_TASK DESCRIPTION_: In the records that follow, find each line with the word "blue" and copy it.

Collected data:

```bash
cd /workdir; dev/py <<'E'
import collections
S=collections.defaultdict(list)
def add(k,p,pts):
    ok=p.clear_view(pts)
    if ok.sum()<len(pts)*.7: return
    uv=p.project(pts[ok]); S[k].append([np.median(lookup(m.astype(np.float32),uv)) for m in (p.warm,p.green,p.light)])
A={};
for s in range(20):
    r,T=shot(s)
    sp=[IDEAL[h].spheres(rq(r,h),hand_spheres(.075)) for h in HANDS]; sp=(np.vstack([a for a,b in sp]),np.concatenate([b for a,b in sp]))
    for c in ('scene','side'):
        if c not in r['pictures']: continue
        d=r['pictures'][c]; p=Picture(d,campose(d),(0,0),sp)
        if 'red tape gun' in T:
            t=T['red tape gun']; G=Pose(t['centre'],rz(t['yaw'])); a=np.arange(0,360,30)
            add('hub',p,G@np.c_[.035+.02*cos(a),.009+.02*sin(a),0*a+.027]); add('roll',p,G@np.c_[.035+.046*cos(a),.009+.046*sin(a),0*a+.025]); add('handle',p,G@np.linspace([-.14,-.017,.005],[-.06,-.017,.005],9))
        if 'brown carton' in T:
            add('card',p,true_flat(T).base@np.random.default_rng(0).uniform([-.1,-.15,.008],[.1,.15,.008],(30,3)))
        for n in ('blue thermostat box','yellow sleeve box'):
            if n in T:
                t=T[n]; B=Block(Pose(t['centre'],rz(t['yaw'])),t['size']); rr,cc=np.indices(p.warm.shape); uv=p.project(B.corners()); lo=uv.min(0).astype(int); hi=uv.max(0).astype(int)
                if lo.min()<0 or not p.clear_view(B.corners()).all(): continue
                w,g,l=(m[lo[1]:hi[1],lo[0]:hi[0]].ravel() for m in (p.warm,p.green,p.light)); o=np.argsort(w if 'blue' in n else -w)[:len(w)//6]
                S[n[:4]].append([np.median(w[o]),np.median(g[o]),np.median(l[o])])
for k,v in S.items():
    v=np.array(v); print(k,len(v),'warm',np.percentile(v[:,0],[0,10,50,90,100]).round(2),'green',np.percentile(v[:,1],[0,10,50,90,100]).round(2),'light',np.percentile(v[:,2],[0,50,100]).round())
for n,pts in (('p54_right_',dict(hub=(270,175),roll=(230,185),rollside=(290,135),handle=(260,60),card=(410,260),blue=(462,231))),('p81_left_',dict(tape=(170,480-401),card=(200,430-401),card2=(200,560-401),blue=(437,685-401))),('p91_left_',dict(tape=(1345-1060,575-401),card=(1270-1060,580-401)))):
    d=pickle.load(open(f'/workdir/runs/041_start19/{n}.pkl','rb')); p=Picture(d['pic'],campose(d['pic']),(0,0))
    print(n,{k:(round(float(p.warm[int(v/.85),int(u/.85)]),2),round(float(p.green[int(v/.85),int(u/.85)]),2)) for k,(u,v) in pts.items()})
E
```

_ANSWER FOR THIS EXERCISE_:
        for n in ('blue thermostat box','yellow sleeve box'):
                w,g,l=(m[lo[1]:hi[1],lo[0]:hi[0]].ravel() for m in (p.warm,p.green,p.light)); o=np.argsort(w if 'blue' in n else -w)[:len(w)//6]
for n,pts in (('p54_right_',dict(hub=(270,175),roll=(230,185),rollside=(290,135),handle=(260,60),card=(410,260),blue=(462,231))),('p81_left_',dict(tape=(170,480-401),card=(200,430-401),card2=(200,560-401),blue=(437,685-401))),('p91_left_',dict(tape=(1345-1060,575-401),card=(1270-1060,580-401)))):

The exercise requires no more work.